If this theme continues, then we can come up with the following hypothesis:

This market is going to experience a correction in two waves. The first wave will be a head fake, the intent being to confuse both the bulls and the bears. The bears will short the markets aggressively during the first downward phase, while the bulls lighten up and wait for the markets to trend lower so they can get better prices. The markets will suddenly reverse course and surge higher. The bulls, for fear of missing out, will jump in and pay more. The bears will panic and close their shorts, and then the markets will experience the real correction and shed at least 15%. If this hypothesis pans out, it should occur in two stages. Market Update September 11, 2021

  • Minor correction: Sept to Oct

  • Stronger correction: Jan to Feb 2022

We are still not out of the woods, but if the correction does not pick up steam, then a ton of weak bulls (over 60% of bullish are fakes) will jump back in and start buying aggressively. This is in turn, will force the bears to cover their shorts. Overall, there is a good chance that the Dow could be trading to the 37K ranges within the next few months.

Then when everyone assumes the path forward is clear of obstacles, the markets will shed a hefty dose of steam, laying the foundation for the next upward move. One should never forget that 90% of traders don’t have what it takes to deal with a sharp correction. If they did, they would fall into the elite category of super traders, to which less than 3% of traders can lay claim to. These traders don’t trade frequently. They relax, they enjoy life, and trading is indeed a game for them. They focus on the big picture. In other words, they focus on the trend; everything else is just noise.

We have heard not one thing over the past three weeks that deserves anything but a rudimentary glance. The Evergrande group scandal, the Federal Reserve raising rates, the record margin debt and add whatever other negative news is trending to the equation. It’s all noise, plain and simple. The markets have not let out a nice dose of steam for a while. The Dow shedding 3% to 6% would fall under the minor correction scenario.

Our modified indicators (RSI and MACD) are both trading in the slightly oversold ranges on the weekly, which is quite remarkable given that the Dow is still trading near its highs. If the MACD’s experiences a bullish crossover, the odds are pretty high that the Dow could tack on 2400 to 3000 points from its current trading range. Market Update September 23, 2021

Support: Minor support in the 33,600 to 34,080 ranges. As long as this is not broken on a weekly basis, the short-term outlook will remain bullish

A strong level of support comes into play in the 30,900 to 31,500 ranges.

Resistance: 34,800 to 35,100 ranges. A monthly close above 34.8K (preferably above 35.1K) should lay the foundation for the Dow to test the 37k ranges.


The ideal scenario would be for the Dow to rally to the 34,800 to 35,400 ranges and then experience a sharp short plunge to the 33,600 to 33,900 ranges. If these levels hold, it should be in a position to mount a strong reversal taking out the 35,400 ranges in record time and positioning itself for a test of the 37K ranges (plus or minus 600 points).
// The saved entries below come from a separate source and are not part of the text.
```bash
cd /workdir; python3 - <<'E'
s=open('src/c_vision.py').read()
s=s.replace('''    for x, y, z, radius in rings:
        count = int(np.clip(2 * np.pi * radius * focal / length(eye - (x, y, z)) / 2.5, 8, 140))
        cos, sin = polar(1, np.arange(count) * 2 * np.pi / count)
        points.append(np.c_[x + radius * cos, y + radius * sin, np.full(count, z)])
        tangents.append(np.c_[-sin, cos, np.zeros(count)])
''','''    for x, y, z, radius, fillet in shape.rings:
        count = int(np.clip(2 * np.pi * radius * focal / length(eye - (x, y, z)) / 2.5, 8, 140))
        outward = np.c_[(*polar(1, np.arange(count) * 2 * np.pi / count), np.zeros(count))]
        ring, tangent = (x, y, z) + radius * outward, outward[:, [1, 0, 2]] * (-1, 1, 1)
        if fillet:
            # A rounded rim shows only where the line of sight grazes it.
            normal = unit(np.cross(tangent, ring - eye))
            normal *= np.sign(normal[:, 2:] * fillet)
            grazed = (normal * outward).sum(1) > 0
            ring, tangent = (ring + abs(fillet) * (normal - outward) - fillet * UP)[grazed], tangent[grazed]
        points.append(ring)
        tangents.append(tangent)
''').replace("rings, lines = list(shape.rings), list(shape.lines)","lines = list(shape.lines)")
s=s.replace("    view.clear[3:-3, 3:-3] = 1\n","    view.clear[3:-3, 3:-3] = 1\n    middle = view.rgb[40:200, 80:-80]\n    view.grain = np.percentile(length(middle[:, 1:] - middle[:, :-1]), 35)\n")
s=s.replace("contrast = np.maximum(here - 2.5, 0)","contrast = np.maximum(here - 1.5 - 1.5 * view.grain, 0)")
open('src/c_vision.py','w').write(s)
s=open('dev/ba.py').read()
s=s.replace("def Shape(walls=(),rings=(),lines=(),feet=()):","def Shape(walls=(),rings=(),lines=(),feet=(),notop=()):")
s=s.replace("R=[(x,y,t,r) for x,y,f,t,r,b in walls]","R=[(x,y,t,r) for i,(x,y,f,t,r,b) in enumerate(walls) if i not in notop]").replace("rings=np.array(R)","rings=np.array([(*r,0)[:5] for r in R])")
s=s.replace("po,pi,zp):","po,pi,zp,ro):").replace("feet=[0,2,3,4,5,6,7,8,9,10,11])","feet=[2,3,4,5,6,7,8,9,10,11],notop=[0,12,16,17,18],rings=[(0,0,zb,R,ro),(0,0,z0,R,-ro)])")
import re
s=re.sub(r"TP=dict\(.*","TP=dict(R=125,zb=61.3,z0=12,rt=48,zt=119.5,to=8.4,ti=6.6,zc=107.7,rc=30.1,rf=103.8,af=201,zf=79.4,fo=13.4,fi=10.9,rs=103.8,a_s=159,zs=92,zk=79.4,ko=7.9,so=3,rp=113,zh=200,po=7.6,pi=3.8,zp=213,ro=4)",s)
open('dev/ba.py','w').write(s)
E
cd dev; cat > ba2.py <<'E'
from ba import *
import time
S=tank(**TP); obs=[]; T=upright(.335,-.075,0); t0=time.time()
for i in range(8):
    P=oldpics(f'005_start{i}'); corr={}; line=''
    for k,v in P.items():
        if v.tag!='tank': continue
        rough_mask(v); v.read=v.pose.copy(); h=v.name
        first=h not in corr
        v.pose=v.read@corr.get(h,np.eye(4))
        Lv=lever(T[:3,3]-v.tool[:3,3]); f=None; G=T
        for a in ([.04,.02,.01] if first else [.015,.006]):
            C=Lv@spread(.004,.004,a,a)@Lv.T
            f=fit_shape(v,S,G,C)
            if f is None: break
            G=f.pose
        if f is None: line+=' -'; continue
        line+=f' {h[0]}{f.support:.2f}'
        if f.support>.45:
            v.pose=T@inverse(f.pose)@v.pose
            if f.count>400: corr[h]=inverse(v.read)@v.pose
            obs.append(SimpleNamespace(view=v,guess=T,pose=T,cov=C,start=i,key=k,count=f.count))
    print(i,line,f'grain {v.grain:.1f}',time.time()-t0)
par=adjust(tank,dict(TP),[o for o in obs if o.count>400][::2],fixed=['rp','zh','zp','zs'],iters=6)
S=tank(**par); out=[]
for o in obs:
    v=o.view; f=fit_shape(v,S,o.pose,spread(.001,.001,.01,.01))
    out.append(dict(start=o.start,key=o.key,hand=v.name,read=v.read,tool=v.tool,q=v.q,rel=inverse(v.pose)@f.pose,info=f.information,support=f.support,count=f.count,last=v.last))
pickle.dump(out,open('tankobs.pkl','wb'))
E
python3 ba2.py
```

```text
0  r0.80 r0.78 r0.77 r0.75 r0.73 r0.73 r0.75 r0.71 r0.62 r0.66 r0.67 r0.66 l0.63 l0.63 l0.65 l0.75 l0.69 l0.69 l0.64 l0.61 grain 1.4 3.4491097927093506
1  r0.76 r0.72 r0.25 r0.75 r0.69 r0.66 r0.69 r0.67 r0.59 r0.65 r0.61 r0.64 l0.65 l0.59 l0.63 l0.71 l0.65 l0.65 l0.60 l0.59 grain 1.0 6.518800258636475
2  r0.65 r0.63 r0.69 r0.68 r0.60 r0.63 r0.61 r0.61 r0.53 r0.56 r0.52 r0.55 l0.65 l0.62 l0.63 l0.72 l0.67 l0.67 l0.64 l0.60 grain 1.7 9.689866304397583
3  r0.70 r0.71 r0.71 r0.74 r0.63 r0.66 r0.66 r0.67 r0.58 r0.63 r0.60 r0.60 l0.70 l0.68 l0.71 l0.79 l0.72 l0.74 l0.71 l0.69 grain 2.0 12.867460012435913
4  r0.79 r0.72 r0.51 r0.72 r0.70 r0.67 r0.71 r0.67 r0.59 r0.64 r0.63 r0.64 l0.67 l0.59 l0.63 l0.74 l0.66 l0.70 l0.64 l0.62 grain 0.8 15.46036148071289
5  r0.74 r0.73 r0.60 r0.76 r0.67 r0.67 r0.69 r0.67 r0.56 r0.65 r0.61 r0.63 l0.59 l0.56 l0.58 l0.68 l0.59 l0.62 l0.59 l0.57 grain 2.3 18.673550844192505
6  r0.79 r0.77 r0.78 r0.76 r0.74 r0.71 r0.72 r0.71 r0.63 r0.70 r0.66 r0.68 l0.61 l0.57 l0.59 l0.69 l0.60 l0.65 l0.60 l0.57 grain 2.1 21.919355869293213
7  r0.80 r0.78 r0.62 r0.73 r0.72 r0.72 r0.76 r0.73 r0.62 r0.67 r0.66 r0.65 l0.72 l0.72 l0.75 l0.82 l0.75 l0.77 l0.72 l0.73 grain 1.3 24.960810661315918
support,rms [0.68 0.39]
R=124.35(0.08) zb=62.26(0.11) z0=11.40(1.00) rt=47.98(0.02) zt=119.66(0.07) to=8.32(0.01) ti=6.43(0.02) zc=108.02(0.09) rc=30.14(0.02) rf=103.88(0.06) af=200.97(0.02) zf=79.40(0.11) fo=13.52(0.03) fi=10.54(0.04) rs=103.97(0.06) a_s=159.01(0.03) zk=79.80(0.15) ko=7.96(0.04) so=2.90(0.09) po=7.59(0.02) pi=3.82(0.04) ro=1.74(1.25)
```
The second scenario is that it continues to trend higher from current levels. This will lead to an even more pronounced correction next year.

While we have outlined potential scenarios, Tactical Investors should direct most of their attention to one factor. The trend is positive, so whatever strategy the fear mongers, experts, jackasses, etc., try to use to con the masses, ignore them and focus on the trend.